La distribution de La Convertie. Photo : Marc Brenner
Letitia Wright utilise également une incroyable physicalité lorsqu'elle se transforme de Jekesai en Esther, de membre lâche et expressif à droit et immobile. Un talent remarquable, Wright semble totalement à l'aise sur scène, et même immobile attire l'attention du public. En tant que Prudence instruite, Luyanda Unati Lewis-Nyawo est rien de moins qu'extraordinaire. Une performance complexe et nuancée, Lewis-Nyawo incarne tant de niveaux de douleur et de rage maîtrisée. Comme Chilford, elle est involontairement prise entre deux mondes, encore jamais suffisamment d'un côté pour être acceptée. Prudence est un rôle incroyable, et Lewis-Nyawo vole presque la scène chaque fois qu'elle apparaît, à travers une fureur muette et bouillante et un humour acide.

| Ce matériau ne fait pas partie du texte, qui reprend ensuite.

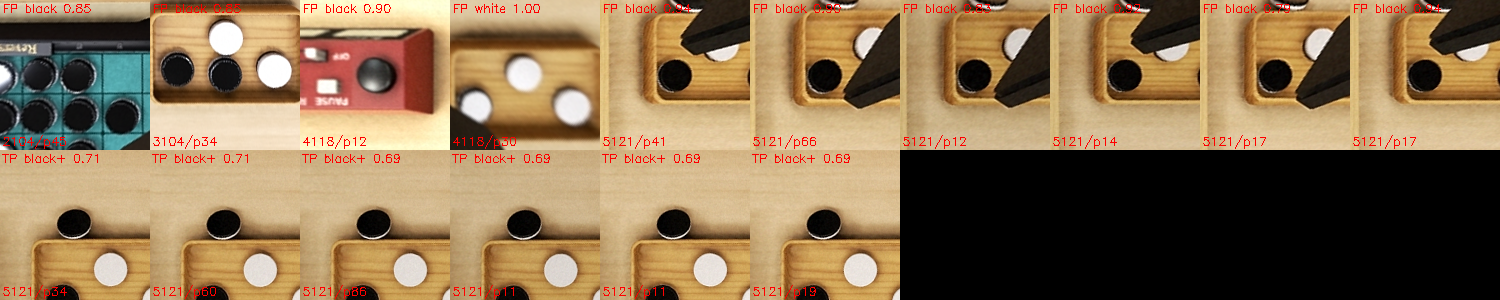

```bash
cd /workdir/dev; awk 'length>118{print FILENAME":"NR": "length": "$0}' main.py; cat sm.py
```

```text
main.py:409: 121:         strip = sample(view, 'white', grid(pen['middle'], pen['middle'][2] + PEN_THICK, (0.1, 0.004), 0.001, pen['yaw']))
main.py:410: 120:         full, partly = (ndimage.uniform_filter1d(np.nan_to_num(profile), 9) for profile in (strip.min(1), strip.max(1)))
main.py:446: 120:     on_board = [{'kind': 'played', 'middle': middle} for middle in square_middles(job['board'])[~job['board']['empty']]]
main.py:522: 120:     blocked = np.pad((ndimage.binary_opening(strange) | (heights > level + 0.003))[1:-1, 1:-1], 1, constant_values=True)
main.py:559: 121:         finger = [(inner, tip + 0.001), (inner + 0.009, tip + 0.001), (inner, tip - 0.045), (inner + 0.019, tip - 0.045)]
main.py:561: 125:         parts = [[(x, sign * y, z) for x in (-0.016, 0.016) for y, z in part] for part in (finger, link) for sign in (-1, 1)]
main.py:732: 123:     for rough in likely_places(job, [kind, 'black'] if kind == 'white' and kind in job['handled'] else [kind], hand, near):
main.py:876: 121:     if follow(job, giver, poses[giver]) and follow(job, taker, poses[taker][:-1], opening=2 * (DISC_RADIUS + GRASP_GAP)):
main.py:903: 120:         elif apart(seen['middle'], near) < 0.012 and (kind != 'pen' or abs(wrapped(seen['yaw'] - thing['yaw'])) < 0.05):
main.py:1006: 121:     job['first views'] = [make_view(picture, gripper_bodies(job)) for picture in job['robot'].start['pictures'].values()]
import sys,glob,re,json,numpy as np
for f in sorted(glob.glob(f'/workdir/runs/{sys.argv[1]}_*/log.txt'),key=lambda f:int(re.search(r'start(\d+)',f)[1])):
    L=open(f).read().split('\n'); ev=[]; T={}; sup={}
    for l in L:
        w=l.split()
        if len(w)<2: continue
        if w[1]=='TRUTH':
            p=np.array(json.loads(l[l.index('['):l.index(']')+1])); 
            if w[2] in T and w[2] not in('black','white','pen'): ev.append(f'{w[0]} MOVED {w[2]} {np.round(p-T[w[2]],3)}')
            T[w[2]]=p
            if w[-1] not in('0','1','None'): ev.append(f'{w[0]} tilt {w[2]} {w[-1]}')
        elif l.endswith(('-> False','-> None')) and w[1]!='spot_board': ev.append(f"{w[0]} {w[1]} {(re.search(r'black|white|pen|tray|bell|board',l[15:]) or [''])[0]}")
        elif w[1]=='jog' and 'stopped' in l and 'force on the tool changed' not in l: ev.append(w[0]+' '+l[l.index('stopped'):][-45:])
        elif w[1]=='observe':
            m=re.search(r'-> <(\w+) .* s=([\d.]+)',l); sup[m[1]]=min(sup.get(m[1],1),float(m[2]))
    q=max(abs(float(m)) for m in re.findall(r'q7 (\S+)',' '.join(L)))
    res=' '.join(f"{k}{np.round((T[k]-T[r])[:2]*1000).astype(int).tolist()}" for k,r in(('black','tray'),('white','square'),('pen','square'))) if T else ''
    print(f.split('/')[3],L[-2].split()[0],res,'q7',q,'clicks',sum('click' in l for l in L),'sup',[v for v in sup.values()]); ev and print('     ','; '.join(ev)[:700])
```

Il est rare de tomber sur une distribution où tous, sans exception, sont incroyables - pas de maillon faible ni de faux pas entre eux. Wright et Essiedu sont tous deux extraordinaires, mais tous leurs collègues acteurs le sont aussi. Pamela Nomvete, Rudolphe Mdlongwa et Jude Akuwudike sont également extrêmement puissants en tant que parents de Jekesai essayant de résister à sa conversion.
Une combinaison exceptionnelle d'interprétation de haute qualité et d'écriture palpitante, résultant en une pièce de théâtre stupéfiante. Je ne pourrais pas trouver de défauts même si je le voulais. Cinq étoiles, et amplement méritées - c'est le genre de théâtre dont Londres a besoin.